ECPs Weighing Risks versus Benefits
So, within a period of five months we now have two treatments for geographic atrophy. Neither drug represents a cure but rather just slows down the growth rate. Avcinacaptid pegol appears to be slightly more effective, but the risk of CNV is higher compared to pegcetacoplan. On the other hand, there appears to be higher risk of IOI with pegacetacoplan, but it’s a very small risk and still too early to tell if we will see cases of IOI once avcinacaptid pegol starts to get widespread use. In the meantime, retinal specialists are still figuring out which patients with GA to treat while considering the risk of vision loss (to one or both eyes), burden of treatment given the age and health of the patient, and potential risks.

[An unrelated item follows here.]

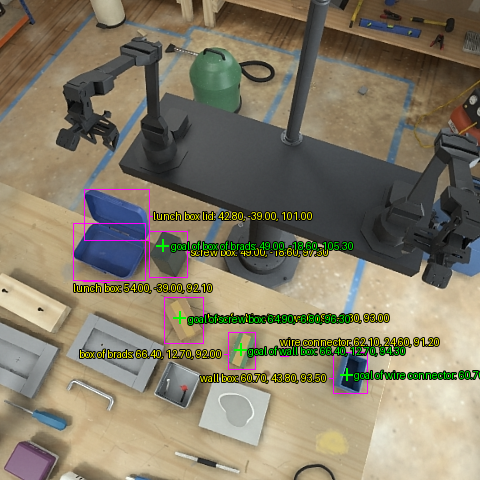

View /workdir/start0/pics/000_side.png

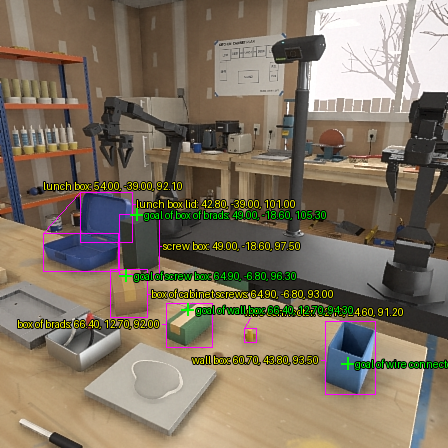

From an optometry perspective, when should these patients be referred to the retinal specialist? At the very least, it’s important to make our patients aware that there are treatments for GA and for them to understand the risks and benefits. Certainly, those who have already lost central vision in one eye will be more motivated to be treated. The challenge will be helping patients understand it may take several months for them to receive the “benefit” from the treatment. A benefit, by the way, they won’t completely ever realize if the treatment proves to be successful by allowing them to keep and/or maintain central vision. On the other hand, helplessly watching them slowly progress and lose vision by doing nothing is not an acceptable option either. It will be interesting to see how the next several months play out in the world of geographic atrophy.
3 Khanani AM, Patel SS, Staurenghi G. et al. The Efficacy of Avacincaptad Pegol in Geographic Atrophy: GATHER1 and GATHER2 Results. Retina Society 2022.